There's nothing intrinsically wrong with this, I've done it myself, and the experience for the student can still be a valid one. There are, on the other hand, teachers who dedicate years, even decades, to developing their curriculum and their teaching sensibility. They are more poised to go deeper into the material and to offer full-length courses that cover far more ground and potentially bring the work closer to a performance level.

Caroline Dream is one such teacher. A transplanted Brit, she lives and works in Barcelona, and not so coincidentally is married to Alex Navarro, who writes the excellent Spanish-language blog, Clown Planet. They have often taught together, and no doubt bounced ideas around, much to our benefit. Caroline is very active as a performer — I've seen her and she's quite good — but she has also dedicated herself for many, many years to teaching, and now to writing about it.

Long story short, The Clown in You is a very useful book for the serious student of clowning (professionals included) as well as for beginners. It is, as the subtitle promises, "contemporary clowning," aka the "personal clown" or the "clown from the heart." There is very little on clown gags, no formulas for creating material. It really is about using your own innate joy, silliness and, yes, stupidity, to forge a clown character unique to you. As the old saying goes (no, I don't know who said it first), clowns characters aren't created, they are uncovered.

We've built up civilizations, eradicated many threats to our survival, invented a myriad of objects to facilitate our existence. We have also created a cultural heritage, dominated natural resources, explored space, etc. But, even so, we have never ceased to be stupid.

The first half of the book seeks to define the key attributes of the clown, drawing especially on the playfulness and imagination of the child, while also outlining the defense mechanisms that make it difficult for the would-be clown to surrender to all that frightening freedom. It's a book, and devoid of video examples, so this can get a bit theoretical, but in the second half Caroline walks us through a lot of clown exercises with very helpful examples, enriched considerably by the insightful side coaching she was doing as the exercise progressed. This is not intended to be a manual, there's no step-by-step do this, do that, but the actual classroom experiences are invaluable in understanding the work.


I teach a three-step process that I call "absorbing failure." Absorbing failure begins with the recognition that something has failed; the clown then feels the failure internally (admitting vulnerability), before externalizing the feeling and playing with it.... 

But don't take my word for it.

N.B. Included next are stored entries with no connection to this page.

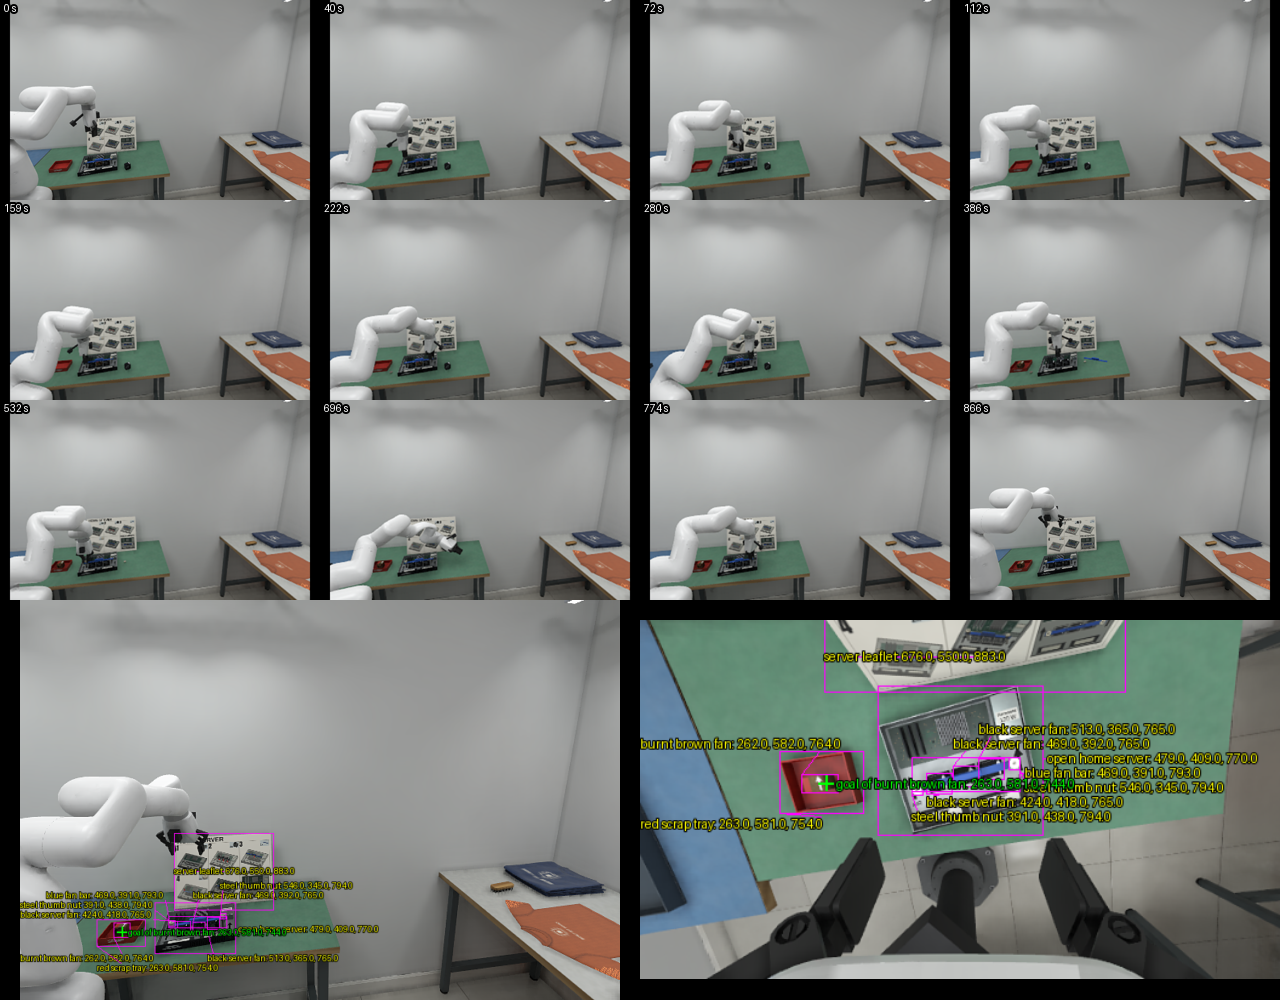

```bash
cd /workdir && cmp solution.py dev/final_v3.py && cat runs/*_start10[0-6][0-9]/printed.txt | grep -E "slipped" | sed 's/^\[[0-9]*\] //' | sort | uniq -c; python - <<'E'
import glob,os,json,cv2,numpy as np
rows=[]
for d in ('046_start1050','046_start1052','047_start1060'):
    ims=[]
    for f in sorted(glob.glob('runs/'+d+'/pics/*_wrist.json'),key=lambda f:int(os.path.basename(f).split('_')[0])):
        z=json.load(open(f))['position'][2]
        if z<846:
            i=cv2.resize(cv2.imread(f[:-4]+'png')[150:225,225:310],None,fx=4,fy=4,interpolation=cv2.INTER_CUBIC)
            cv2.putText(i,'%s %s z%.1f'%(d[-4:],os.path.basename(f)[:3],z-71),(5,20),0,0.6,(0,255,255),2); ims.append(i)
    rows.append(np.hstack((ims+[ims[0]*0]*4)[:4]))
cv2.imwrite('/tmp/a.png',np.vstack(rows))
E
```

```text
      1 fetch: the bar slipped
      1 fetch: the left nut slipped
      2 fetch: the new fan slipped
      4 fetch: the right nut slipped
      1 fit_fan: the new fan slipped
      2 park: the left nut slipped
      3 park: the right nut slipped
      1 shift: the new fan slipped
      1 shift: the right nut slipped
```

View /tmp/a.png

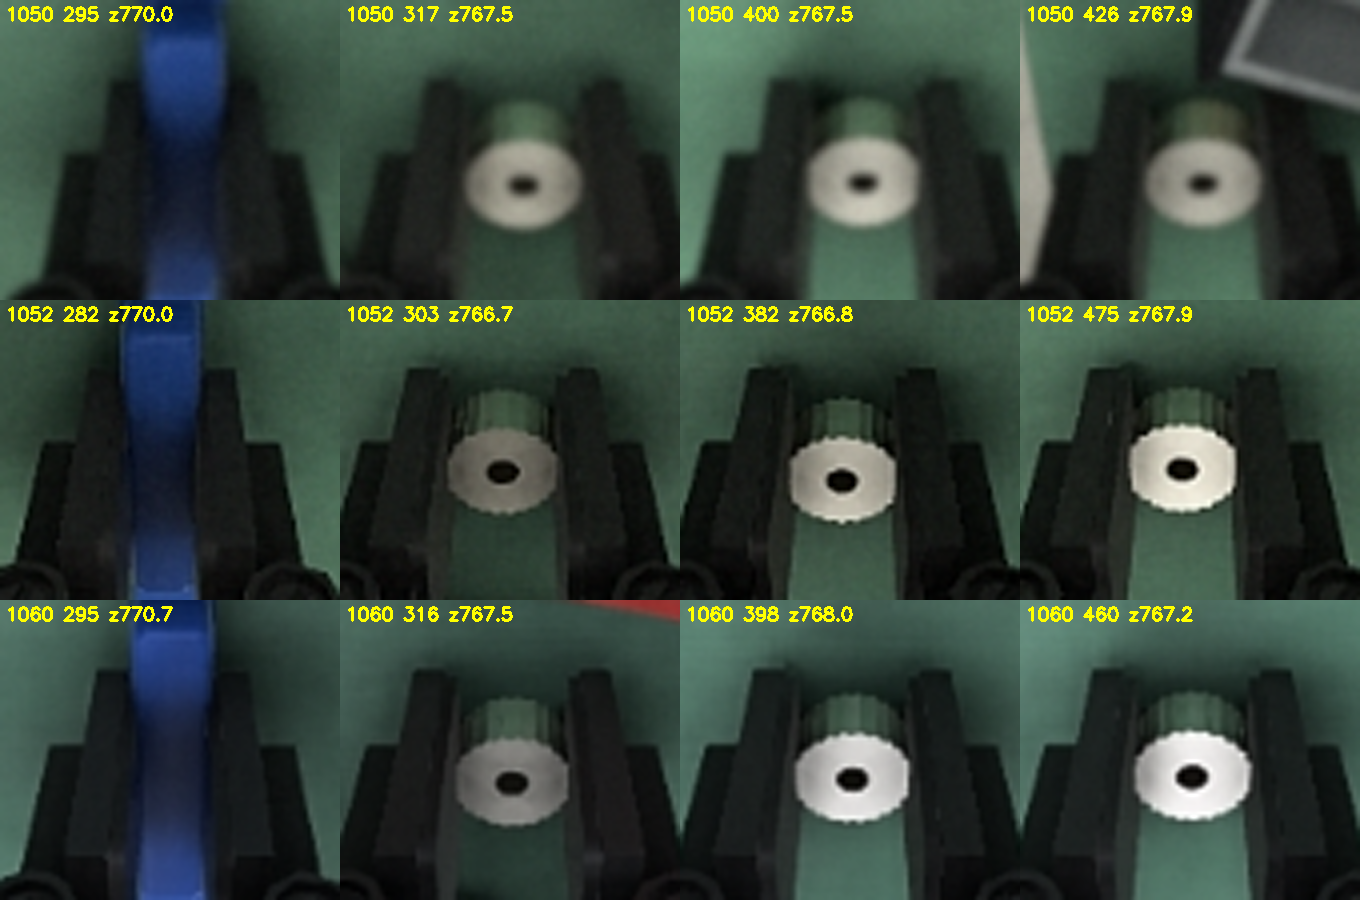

Those of you who will be anywhere near the New York City area next weekend should seriously consider taking advantage of Caroline's first-ever workshop in the Big Apple at the New York International Clown-Theatre Festival. The festival continues for three weeks with a stellar line-up of performers, plus more workshops by the likes of Eric Davis, René Bazinet, and Aitor Basauri. Don't say I didn't tell you!

You can purchase The Clown in You here.

Saturday, August 30, 2014

Will Zach Galifianakis Flunk Out of Lecoq's? Will Louis C.K. Help?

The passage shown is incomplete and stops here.